Although combination antimicrobial therapy has made tuberculosis (TB) rare in the U.S., TB remains one of the great scourges of mankind. The emergence of multidrug-resistant (MDR) TB in developing countries has raised the frightening possibility that such disease is not only untreatable but could spread globally. Encouragingly, data reported from Turkey last year showed that even these strains of Mycobacterium tuberculosis can be treated in referral hospitals (Journal Watch Infectious Diseases August 24, 2001). Now, a report shows that community-based treatment in a developing country can also succeed.
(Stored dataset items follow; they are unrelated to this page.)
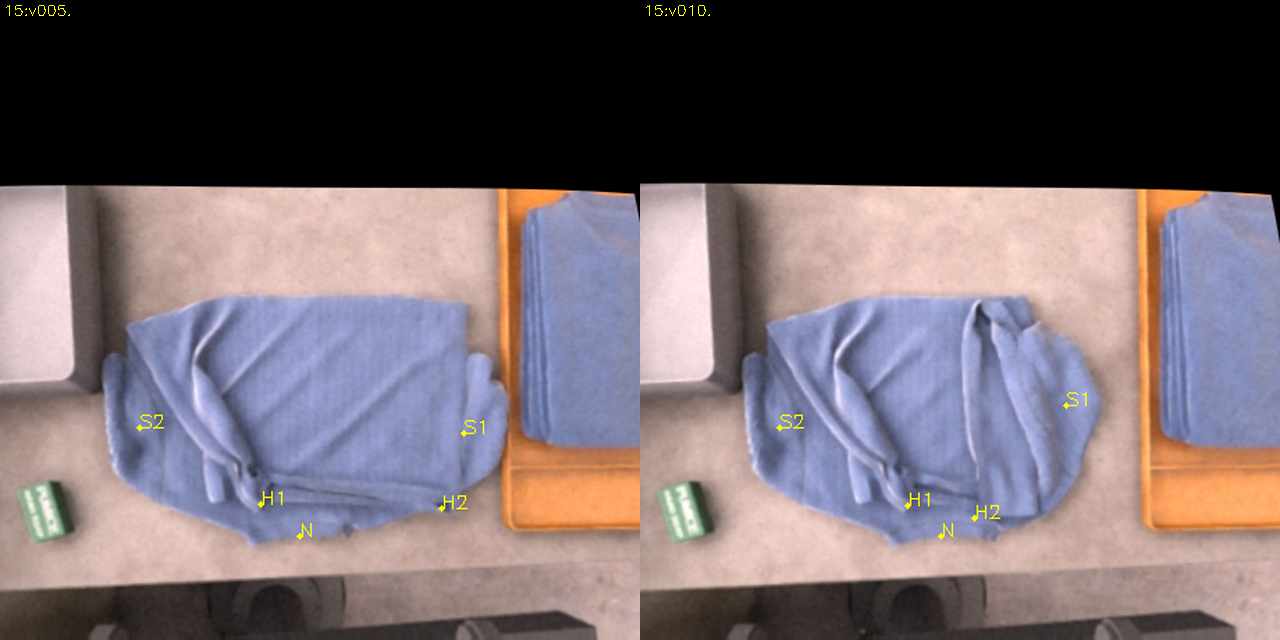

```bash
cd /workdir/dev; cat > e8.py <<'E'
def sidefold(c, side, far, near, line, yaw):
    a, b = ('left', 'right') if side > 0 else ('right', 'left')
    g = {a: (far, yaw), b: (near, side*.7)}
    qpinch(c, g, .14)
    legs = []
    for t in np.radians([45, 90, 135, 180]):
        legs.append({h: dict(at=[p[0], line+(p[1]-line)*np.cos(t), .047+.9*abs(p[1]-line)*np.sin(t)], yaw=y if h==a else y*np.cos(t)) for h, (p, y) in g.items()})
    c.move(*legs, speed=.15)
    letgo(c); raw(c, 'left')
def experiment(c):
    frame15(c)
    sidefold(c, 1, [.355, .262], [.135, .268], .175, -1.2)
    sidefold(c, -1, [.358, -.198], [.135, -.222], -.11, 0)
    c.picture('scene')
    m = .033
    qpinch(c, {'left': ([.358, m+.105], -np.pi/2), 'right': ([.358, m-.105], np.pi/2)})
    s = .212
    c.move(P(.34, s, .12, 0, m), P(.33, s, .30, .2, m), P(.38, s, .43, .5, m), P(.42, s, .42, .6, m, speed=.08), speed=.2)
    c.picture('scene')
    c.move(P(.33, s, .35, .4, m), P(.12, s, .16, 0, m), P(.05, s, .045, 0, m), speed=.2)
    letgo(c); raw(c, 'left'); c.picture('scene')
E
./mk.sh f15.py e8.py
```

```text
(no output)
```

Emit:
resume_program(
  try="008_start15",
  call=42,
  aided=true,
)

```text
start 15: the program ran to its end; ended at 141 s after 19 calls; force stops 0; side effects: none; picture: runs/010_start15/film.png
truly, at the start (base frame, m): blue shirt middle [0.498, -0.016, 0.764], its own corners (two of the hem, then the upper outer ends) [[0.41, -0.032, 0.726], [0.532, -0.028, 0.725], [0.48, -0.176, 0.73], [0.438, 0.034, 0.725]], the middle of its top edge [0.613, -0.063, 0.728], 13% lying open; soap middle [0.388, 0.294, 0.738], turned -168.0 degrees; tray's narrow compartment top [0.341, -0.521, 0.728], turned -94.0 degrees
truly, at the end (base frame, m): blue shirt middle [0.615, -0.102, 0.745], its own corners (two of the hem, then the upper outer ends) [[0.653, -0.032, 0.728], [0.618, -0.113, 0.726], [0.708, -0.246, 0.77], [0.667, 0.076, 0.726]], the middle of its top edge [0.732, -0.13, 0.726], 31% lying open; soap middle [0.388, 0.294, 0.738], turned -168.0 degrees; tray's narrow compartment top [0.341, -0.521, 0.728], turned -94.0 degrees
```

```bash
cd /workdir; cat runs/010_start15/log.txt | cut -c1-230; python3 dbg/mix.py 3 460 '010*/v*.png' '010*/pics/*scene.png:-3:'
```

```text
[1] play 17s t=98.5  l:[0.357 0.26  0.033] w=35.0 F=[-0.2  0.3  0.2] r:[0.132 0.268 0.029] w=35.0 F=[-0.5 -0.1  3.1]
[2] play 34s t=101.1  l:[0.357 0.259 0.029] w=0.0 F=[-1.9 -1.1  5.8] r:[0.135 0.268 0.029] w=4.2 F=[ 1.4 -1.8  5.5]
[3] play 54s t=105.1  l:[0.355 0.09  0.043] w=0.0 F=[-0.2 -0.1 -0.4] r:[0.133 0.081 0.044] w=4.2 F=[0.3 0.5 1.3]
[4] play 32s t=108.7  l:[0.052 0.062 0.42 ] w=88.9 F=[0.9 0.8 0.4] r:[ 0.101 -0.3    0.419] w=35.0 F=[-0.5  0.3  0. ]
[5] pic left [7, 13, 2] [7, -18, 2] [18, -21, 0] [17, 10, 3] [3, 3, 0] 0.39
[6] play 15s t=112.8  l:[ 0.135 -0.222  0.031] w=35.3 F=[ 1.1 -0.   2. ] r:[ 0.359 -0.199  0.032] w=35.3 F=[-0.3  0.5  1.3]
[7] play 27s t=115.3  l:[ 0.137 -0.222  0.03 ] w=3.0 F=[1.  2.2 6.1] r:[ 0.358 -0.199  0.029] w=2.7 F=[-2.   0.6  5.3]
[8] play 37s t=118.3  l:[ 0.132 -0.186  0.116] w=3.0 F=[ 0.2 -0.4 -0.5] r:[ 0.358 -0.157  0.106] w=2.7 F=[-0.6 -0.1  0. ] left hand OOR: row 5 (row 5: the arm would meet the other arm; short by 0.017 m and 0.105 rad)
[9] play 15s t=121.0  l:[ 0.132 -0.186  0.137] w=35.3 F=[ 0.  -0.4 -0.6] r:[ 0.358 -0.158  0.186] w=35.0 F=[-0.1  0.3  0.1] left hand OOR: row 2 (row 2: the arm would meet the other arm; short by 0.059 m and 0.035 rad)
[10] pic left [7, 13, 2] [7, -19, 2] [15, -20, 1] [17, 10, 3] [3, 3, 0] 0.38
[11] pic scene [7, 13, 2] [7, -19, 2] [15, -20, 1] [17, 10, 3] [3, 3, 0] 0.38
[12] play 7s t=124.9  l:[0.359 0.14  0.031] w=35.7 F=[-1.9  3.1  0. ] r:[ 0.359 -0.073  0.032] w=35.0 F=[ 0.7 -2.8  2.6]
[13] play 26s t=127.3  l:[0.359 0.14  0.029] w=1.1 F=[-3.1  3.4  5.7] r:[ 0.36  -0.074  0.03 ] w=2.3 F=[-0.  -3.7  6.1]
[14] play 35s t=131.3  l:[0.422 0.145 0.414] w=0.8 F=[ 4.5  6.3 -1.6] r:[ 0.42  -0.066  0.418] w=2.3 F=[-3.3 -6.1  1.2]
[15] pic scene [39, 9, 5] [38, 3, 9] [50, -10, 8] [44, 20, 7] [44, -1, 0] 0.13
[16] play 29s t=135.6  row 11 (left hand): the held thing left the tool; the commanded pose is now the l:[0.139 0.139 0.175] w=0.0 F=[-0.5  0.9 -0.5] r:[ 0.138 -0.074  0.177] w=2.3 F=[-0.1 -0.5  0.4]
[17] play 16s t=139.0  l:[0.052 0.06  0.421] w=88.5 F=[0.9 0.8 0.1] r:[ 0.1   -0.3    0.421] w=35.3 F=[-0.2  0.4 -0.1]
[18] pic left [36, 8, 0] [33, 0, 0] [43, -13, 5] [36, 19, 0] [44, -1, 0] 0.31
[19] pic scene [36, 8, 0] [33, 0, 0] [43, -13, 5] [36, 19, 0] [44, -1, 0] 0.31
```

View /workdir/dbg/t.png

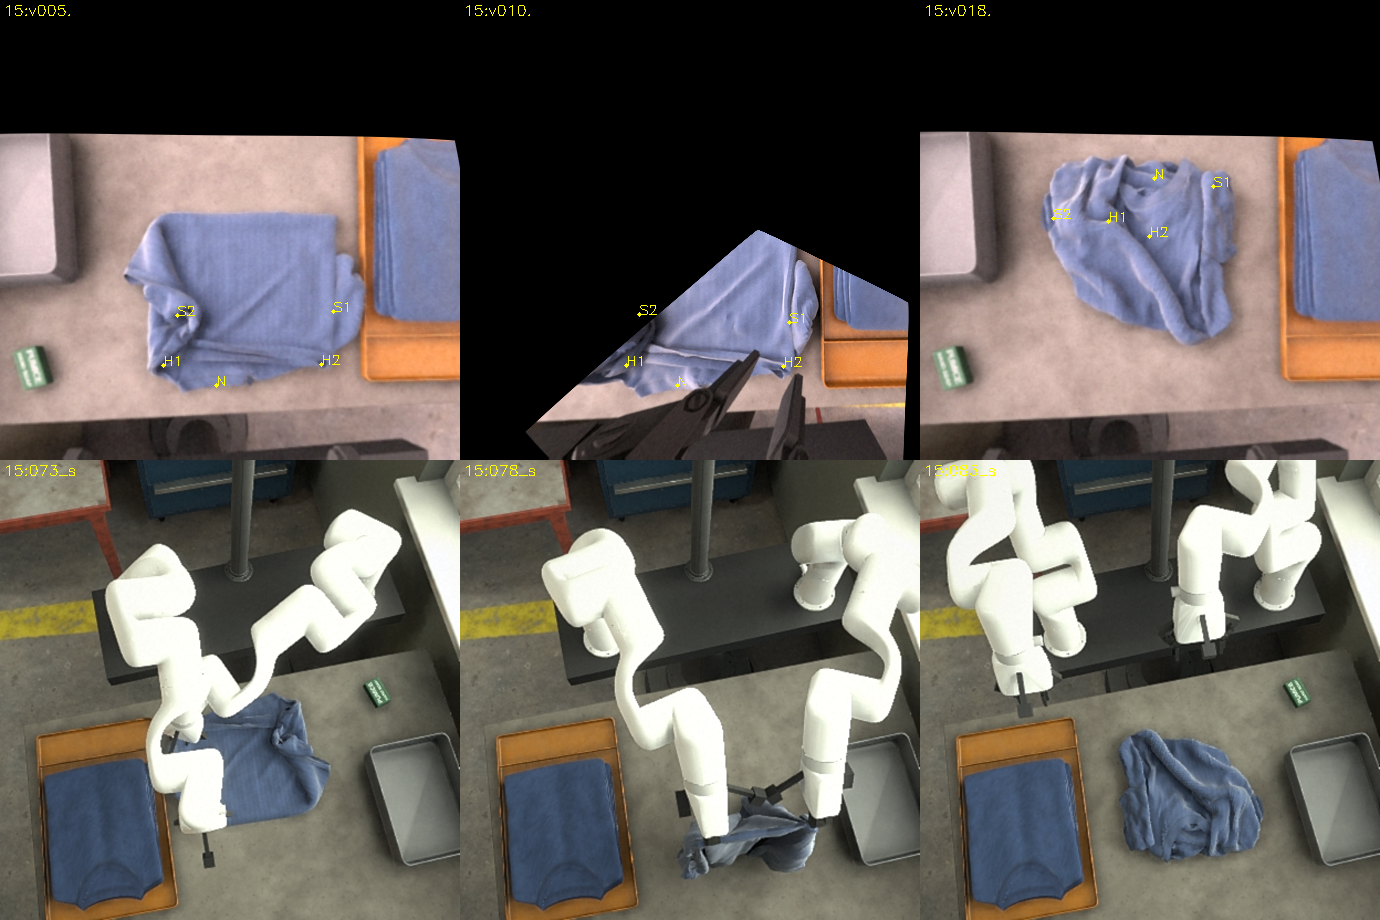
Between August 1, 1996, and November 30, 1998, 75 patients (median age, 26.8 years) with MDR TB in Lima, Peru, received coordinated ambulatory treatment. Only 1 patient was HIV-positive. Sputum M. tuberculosis isolates were sent to the U.S. for antimicrobial susceptibility testing; the infecting strains were resistant to a median of 6 drugs (range, 2-12). Susceptibility results were used to devise individualized outpatient treatment regimens. Patients who completed therapy received at least 5 drugs for at least 18 months. Among the 66 patients who continued treatment beyond 4 months, 55 (83%) had a probable cure at the end of treatment. Predictors of poor outcome were anemia, a low body-mass index, and resistance to pyrazinamide or ethambutol.
Comment: Although the costs of care were low by U.S. standards, the mean drug cost was still US$15,681 per patient. Replicating this program will therefore require support from the developed world. However, given the great risks posed to the entire globe by MDR TB, supporting such programs seems a wise investment.
Richard T. Ellison III, MD
Published in Journal Watch Infectious Diseases February 21, 2003
Citation(s):
Mitnick C et al. Community-based therapy for multidrug-resistant tuberculosis in Lima, Peru. N Engl J Med 2003 Jan 9; 348:119-28.